A 24-year-old University of Michigan graduate student has been charged with hacking into U-M's computer system and using the private usernames and passwords of more than 60 students and professors to forge e-mails and get copies of final exams.
Ning Ma was arraigned Friday on 23 felony charges related to unauthorized use of a computer and eavesdropping.
Among the fake e-mails Ma is accused of sending is one from a professor's account to a female student, telling the student she was failing a course. Ma then offered to tutor the student in hopes of obtaining sexual favors in return, the Michigan Attorney General's office said.
Ma also canceled a job interview for one student, obtained a credit card number and bank account and PIN number of another student, and got into network storage areas of two professors, giving him access to final exams and answer sheets, the attorney general's office said.
It doesn't appear initially that Ma ran up any charges on the credit card, Eastman said.
The charges date from August 2002 to April 2003.
Ma is in the financial engineering master's program, which falls under U-M's School of Engineering. The field of study combines economics, business and finance, industrial and operations engineering, electrical engineering and computer.
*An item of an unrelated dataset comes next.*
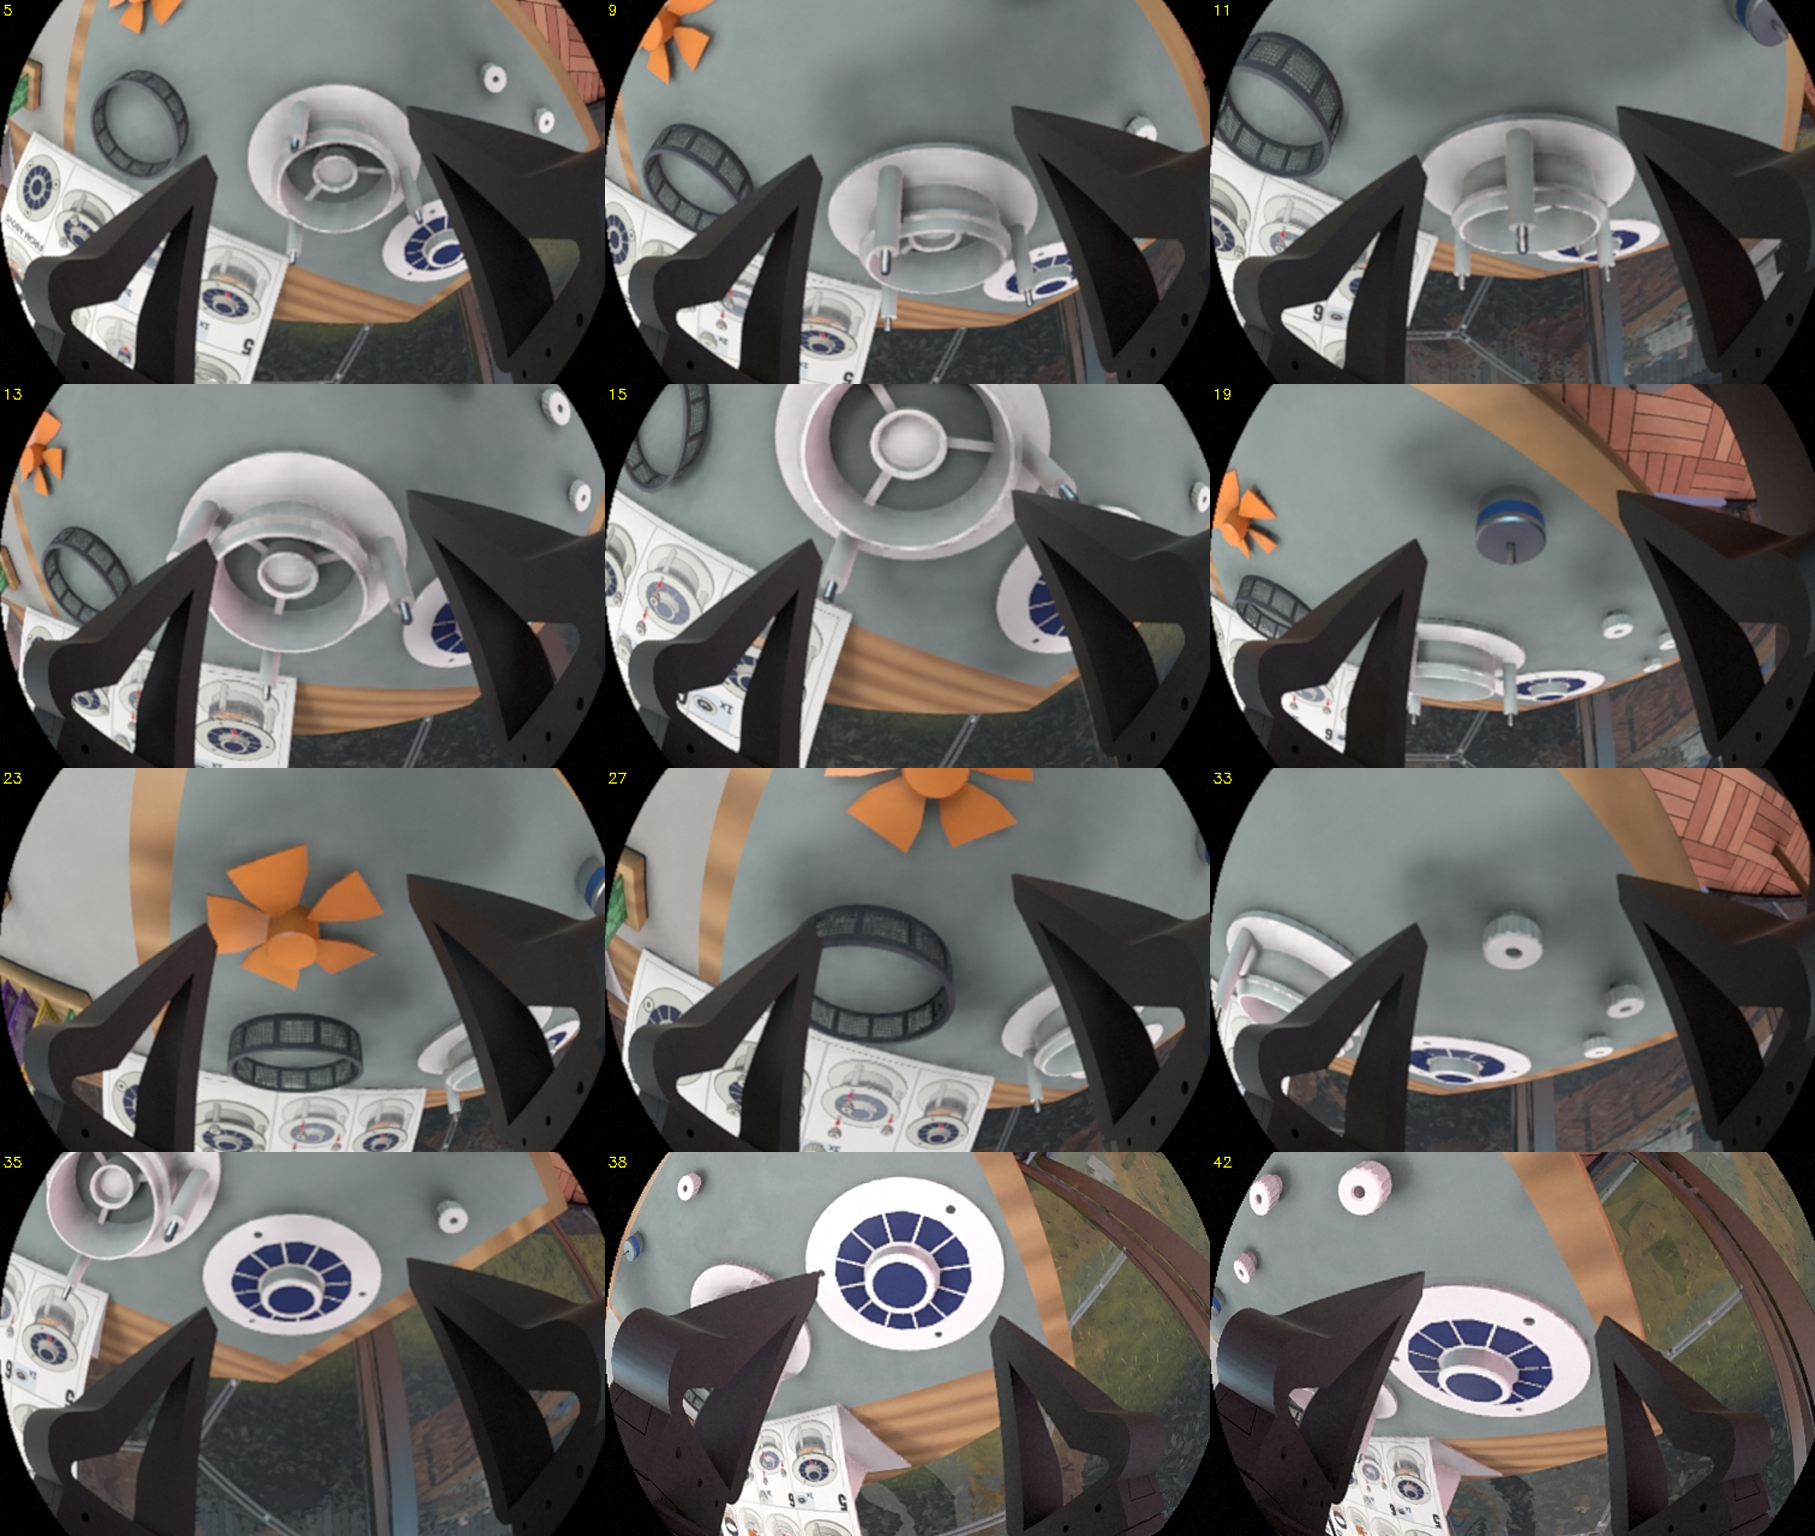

A native of China, Ma did not understand Magistrate George Parker's questions during his court hearing Friday. When Parker asked whether Ma wanted to stand mute or plead not guilty to the charges and whether he could afford to hire an attorney, Ma asked the magistrate to explain what he meant by standing mute. He also asked how to get an attorney, saying he was guilty of some of the charges but wanted to talk to a lawyer about the others.
Parker told him the court would help him find a lawyer.
Parker set bail at 10 percent of $1 million, ordered Ma to turn over his passport and scheduled a preliminary examination for Aug. 13. With feet shackled and wearing an orange jail jumpsuit, Ma was returned to jail after he was arraigned.
Ma was connected to the Internet via private Internet service provider Synergy Broadband. In June, investigators searched Synergy's files to confirm Ma's Internet protocol, or IP, address. An IP address identifies a sender or a recipient of information that is sent in packets across the Internet. Officials say an IP address suspected in several of the cyber frauds matched one designated to Ma's Internet connection at his room in University Towers.
The formal list of charges against Ma is 16 counts of unauthorized access to a computer, computer system or computer network, a five-year felony; five counts of eavesdropping, a two-year felony; and one count each of unlawful possession of an eavesdropping device, a two-year felony, and using a computer to commit a crime, a four-year felony.